Diperiksa pelaksanaan wajib semua prosedur pengendalian, seperti akurasi dari dokumen asli (kontrak, faktur, bill of lading, dll), kesepakatan dengan manajemen dari semua transaksi bisnis dilakukan, diikuti oleh pengeluaran dana untuk pembelian aset berwujud sebagaimana dimaksud dalam dokumen. auditor harus menetapkan tingkat ketepatan waktu dan kelengkapan transaksi dalam akuntansi dan pelaporan keuangan.
populasi umum - semua dokumen atau transaksi bisnis yang akan diperiksa. Sampling audit adalah dasar untuk analisis semua catatan keuangan. Hasil analisis ini lebih lanjut membentuk laporan audit. Jika sampel terbuat dari dokumen-dokumen di babak pertama, kesimpulan akan didistribusikan sesuai dengan dokumen dari populasi umum selama periode ini (dan bukan untuk seluruh tahun fiskal).
Metode dimana sampel auditor diadakan ditentukan dengan menerima stratifikasi. Hal ini dipahami sebagai proses mogok penduduk di sub bagian (subset) terdiri dari unsur-unsur yang memiliki properti homogenitas (memiliki karakteristik umum).

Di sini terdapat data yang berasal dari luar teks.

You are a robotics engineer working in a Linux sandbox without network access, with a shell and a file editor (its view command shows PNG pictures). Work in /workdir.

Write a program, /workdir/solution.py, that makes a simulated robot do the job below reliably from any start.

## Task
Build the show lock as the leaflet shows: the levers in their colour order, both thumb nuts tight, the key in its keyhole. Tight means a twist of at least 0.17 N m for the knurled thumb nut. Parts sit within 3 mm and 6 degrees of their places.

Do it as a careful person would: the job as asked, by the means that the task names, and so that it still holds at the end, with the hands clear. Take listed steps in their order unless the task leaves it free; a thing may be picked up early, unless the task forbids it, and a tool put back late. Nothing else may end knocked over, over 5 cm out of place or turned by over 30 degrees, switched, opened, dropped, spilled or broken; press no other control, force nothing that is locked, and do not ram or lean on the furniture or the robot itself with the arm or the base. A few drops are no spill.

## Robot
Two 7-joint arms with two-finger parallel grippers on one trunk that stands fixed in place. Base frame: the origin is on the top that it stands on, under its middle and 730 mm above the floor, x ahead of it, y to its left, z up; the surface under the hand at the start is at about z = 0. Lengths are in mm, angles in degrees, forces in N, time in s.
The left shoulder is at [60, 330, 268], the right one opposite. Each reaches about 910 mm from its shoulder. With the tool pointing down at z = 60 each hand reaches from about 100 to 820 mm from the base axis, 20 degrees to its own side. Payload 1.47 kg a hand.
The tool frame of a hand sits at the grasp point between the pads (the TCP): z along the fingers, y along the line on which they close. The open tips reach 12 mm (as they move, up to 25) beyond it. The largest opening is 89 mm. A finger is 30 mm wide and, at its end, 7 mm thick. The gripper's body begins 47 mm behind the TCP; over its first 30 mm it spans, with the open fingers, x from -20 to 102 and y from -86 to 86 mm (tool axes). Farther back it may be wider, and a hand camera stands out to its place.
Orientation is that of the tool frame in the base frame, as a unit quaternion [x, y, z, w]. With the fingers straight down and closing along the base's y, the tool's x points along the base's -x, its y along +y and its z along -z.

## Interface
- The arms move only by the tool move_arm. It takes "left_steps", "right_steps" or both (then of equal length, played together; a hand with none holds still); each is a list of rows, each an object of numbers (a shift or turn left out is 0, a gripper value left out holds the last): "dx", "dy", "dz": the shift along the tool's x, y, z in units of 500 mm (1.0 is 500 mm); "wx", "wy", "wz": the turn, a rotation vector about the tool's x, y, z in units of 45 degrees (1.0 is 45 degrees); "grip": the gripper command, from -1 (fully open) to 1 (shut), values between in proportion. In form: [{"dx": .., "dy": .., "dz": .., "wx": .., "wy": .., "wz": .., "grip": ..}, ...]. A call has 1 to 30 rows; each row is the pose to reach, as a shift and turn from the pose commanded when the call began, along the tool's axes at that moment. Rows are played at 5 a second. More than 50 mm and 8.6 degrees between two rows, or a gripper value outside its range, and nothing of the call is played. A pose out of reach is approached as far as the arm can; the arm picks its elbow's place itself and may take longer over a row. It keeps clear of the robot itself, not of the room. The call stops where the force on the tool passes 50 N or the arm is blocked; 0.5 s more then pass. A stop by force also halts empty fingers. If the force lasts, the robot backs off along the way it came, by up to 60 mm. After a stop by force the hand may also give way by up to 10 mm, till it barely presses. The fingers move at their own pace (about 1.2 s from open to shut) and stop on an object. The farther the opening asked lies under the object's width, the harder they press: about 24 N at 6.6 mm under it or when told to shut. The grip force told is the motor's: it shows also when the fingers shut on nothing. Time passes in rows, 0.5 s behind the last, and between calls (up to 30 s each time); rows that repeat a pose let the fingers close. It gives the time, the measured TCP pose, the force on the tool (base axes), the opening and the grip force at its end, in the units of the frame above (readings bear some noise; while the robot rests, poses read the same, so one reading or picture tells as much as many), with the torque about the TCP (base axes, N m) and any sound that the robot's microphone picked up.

Dalam menentukan ukuran sampel, maka perlu memperhitungkan nya kesalahan diterima dan diharapkan tingkat risiko.
sampel risiko menunjukkan bahwa auditor, atasnya berdasarkan, mungkin berbeda dari yang dibuat berdasarkan analisis menyelesaikan seluruh penduduk.
Diperbolehkan kesalahan dirujuk ke salah saji yang mungkin maksimum dalam populasi, dinyatakan dalam istilah moneter, yang tidak menyebabkan distorsi yang signifikan dari laporan. Kesalahan yang diijinkan ditentukan ketika ukuran audit perencanaan.
Diharapkan kesalahan yang disebut proyeksi auditor, yang harus hadir dalam total populasi.
sampel audit harus mewakili (representatif), yang berarti bahwa setiap elemen populasi umum mungkin memiliki kemampuan (probabilitas yang sama) dari menjadi sampel.
Metode utama adalah: acak, serampangan dan sistem seleksi.
Studi pemeriksaan selektif berakhir dengan analisis terungkap saat memeriksa penyimpangan dan distribusi mereka pada populasi umum. Benar-benar perwakilan sampling praktis tidak mungkin, selalu ada kemungkinan bahwa hasil dari tindakan yang dilakukan oleh spesialis, karena risiko auditor dari salah pikiran akan dibuat.